En muchas culturas de la antigüedad (fenicios, griegos, cartagineses y romanos; al parecer, todos por influencia de los persas) se creía que los desertores, ladrones, bandidos, asesinos y traidores, debían sufrir no sólo un violento castigo físico sino también otro espiritual que afectara a su alma y a su fe en el más allá; por ese motivo, los crucificados –como luego ocurrió en el Renacimiento italiano con los ahorcados, que tratamos en un in albis anterior: los retratos de hombres infames– debían morir sin contacto con el suelo para que su espíritu no encontrara reposo tampoco en el infierno y tuvieran que vagar eternamente.
Este concepto lo encontramos en dos versículos del Deuteronomio –quinto libro del Pentateuco cristiano (que no deja de ser la Torá judía) y que forma parte del Antiguo Testamento– donde se dice que Si alguno hubiere cometido algún crimen digno de muerte, y lo hiciereis morir, y lo colgareis en un madero, no dejaréis que su cuerpo pase la noche sobre el madero; sin falta lo enterrarás el mismo día, porque maldito por Dios es el colgado; y no contaminarás tu tierra que Jehová tu Dios te da por heredad (Dt 21, 22-23). De ahí que otro autor romano, Tertuliano insistiera en esta idea al decir que scelestae quaeque animae inferis exulant (las almas de estos criminales –se refiere a los crucificados, quemados y decapitados– son expulsadas del infierno (De anima, LVI-8).
La crucifixión era más propia de los esclavos y de las clases bajas de la sociedad y rara vez se aplicaba a los ciudadanos romanos, salvo que éstos perdieran sus derechos civiles (por desertar, por ejemplo).

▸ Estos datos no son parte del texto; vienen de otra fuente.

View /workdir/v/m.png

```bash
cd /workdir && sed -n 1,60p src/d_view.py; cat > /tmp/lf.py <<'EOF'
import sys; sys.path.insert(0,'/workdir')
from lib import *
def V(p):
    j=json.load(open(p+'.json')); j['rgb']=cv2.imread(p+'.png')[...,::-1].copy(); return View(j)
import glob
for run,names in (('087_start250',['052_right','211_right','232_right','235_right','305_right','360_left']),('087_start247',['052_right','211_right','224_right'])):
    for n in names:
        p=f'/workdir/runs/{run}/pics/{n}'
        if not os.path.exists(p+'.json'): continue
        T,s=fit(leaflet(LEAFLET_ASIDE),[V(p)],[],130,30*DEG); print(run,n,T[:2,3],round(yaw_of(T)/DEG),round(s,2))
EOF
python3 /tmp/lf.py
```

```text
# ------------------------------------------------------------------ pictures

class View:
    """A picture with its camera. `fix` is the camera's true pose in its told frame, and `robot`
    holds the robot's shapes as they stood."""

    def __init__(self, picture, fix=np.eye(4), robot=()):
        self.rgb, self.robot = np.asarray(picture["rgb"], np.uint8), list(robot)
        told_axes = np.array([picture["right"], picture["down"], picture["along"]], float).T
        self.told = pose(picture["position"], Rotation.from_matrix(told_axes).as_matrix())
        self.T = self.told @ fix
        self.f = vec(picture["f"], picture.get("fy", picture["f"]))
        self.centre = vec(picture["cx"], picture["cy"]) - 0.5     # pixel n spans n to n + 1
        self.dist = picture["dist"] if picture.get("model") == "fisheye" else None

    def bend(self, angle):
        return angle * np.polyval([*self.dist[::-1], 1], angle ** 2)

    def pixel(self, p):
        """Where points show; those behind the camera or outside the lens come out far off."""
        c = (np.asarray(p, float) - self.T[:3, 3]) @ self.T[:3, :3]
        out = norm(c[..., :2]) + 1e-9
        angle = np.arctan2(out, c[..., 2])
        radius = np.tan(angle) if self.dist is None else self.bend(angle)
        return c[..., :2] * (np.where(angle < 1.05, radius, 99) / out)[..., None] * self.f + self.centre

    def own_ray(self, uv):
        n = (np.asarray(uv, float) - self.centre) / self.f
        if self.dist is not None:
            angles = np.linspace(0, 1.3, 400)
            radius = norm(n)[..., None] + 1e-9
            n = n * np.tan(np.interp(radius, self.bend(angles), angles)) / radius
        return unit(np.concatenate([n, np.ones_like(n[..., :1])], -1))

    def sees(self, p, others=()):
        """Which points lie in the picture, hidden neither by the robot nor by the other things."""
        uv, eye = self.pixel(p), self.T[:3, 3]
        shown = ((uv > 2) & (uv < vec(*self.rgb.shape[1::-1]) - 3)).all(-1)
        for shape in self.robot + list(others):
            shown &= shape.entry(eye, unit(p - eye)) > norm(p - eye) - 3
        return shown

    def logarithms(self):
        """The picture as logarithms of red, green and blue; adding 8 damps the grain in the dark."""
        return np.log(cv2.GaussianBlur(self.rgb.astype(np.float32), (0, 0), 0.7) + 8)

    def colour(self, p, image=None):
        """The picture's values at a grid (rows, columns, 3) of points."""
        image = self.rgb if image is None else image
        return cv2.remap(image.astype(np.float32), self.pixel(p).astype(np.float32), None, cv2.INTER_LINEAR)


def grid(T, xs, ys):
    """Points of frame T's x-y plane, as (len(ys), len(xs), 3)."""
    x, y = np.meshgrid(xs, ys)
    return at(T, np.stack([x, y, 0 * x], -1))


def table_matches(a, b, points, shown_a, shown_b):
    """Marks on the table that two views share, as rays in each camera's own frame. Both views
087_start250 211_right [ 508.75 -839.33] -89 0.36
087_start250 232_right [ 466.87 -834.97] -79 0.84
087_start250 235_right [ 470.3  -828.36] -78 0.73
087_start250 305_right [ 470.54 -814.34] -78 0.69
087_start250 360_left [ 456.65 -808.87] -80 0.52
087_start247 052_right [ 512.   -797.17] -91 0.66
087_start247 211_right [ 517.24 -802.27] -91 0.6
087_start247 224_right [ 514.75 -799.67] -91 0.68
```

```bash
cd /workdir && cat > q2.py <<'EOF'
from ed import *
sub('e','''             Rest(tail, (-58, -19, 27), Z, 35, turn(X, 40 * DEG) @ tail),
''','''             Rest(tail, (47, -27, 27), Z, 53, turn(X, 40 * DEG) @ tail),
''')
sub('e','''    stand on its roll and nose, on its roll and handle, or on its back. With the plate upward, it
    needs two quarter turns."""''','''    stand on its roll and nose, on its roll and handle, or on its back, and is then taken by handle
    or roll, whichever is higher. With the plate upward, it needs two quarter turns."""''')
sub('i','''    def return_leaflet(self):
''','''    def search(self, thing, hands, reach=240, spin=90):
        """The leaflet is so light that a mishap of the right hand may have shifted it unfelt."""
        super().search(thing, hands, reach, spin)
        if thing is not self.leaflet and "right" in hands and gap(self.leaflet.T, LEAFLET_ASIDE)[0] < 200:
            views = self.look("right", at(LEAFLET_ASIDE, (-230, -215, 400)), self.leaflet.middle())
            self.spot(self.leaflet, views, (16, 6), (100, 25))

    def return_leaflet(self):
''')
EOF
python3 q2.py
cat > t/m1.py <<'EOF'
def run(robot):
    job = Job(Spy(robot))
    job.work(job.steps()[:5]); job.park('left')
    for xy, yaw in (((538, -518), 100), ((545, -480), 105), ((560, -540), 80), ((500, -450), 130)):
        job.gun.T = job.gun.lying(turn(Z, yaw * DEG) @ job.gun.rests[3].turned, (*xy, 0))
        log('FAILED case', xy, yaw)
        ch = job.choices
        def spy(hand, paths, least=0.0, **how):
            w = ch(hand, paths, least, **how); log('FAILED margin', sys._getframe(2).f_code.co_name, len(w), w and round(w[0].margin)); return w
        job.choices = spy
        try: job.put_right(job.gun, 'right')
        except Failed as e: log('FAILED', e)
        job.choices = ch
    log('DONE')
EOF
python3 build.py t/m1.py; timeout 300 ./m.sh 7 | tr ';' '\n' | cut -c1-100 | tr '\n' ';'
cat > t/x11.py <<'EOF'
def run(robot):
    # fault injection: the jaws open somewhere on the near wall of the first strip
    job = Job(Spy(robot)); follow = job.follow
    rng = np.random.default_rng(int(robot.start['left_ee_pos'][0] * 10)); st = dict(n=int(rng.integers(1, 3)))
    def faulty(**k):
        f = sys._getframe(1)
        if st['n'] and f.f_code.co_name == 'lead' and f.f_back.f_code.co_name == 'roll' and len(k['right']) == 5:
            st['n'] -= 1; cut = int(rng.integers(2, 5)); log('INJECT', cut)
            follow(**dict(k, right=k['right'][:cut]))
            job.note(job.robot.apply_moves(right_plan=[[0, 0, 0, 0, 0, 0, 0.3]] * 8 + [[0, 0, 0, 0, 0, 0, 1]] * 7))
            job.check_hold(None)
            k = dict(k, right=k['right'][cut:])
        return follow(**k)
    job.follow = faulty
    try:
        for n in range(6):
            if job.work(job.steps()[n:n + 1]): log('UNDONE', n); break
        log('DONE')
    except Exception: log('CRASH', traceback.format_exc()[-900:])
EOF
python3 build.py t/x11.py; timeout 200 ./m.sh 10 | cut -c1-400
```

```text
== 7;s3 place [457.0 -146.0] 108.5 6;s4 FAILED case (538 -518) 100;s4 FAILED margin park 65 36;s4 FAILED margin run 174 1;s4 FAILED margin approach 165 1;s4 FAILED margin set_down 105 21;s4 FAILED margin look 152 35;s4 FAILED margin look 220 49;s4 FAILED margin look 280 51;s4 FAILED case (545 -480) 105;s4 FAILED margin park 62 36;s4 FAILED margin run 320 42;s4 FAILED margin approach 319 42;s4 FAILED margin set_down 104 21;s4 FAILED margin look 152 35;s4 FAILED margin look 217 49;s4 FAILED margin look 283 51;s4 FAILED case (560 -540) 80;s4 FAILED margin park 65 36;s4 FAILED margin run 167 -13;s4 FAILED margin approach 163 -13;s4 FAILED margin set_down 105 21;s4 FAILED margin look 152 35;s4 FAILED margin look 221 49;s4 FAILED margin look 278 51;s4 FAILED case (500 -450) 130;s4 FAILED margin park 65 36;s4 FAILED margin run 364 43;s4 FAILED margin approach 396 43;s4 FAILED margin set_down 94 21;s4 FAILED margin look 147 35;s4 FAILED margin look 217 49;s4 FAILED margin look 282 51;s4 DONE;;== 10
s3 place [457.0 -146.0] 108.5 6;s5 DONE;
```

En cuanto a la condena a ser quemado en una hoguera (vivicombustión) su origen se remonta a las XII Tablas y se aplicaba a los pirómanos que dolosamente prendían fuego a un silo de cereales (la diosa Ceres exigía el ojo por ojo). Por último, la decapitación se aplicó a muchos mártires de los primeros años del cristianismo, cortando la cabeza con una espada, por ejemplo, al papa Sixto II.